Questions,
answered.

What a request costs, how we know, and what to do about it.

The basics

Are you against AI?
No, we use it too. A language model is a useful tool. The campaign is about one habit: reaching for it on reflex, for things you could do yourself, without noticing what it costs. Use it where it earns its keep, and skip it where it does not.
What is this campaign?
A quiet reminder, in the spirit of the old "please consider the environment before printing" line at the bottom of emails. We want people to pause for a second before asking a machine to summarise or generate, and to know what a request actually uses.

The numbers

How much energy does one AI request use?
A typical short text answer is about 0.3 watt-hours on an efficient model, roughly what a desk lamp draws in a minute. A longer answer from a large reasoning model can be 19 watt-hours or more, closer to a minute of an electric oven. The figure depends heavily on the model and the length of the reply.
What about water?
Data centres use water to cool their servers, and power stations use water to make the electricity that runs them.

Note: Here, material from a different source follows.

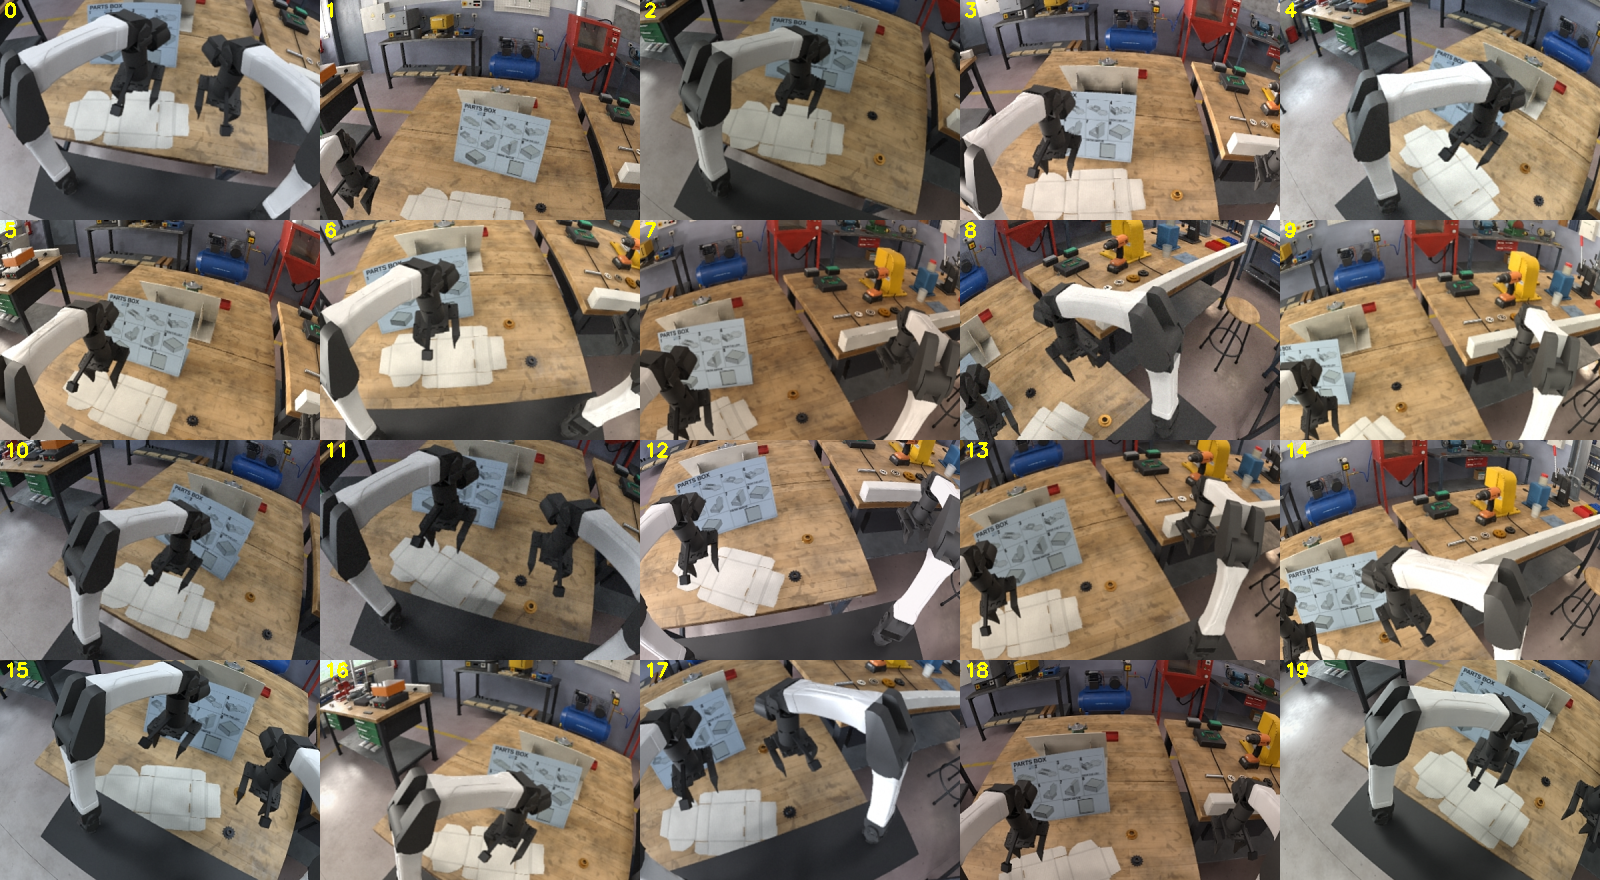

Counting both, a 100-word reply can use up to about half a litre. Counting only the on-site cooling, it is a few millilitres.
Where do your figures come from?
Every number on the site is cited and linked, from Epoch AI, the International Energy Agency, and university research groups. They are estimates and vary by method, so we lean toward the higher numbers that count the full lifecycle, and we let you check the sources yourself.

Comparisons

Is printing a page worse than summarising it?
Usually yes. A printed sheet of A4 costs about five to six grams of CO2 and several litres of water, nearly all of it in making the paper. A short summary on an efficient model is a fraction of that. The campaign is not built on a single query beating a single sheet. It is built on scale, because we make billions of requests a day and many never needed making.
Is an AI answer worse than a web search?
By widely cited estimates an AI answer can draw around ten times the electricity of a plain search. The figure is contested and it shifts as models get more efficient, but the point holds either way: if a search would do, a search costs less.

What to do

So should I never use AI?
No. Use it for the things it is genuinely good at. The five questions on the main page are the whole method: if you could read it, write it, or work it out yourself in about the same time, that is usually the better choice.
Does using it less actually matter at my scale?
One request is tiny. It is worth a thought because the habit is shared by hundreds of millions of people, and the total is now measured in hundreds of terawatt-hours. Small, repeated, reflexive choices are exactly the kind that add up.
What is the lowest-impact option?
Often it is neither printing nor prompting. It is reading the thing yourself, on the screen already in front of you.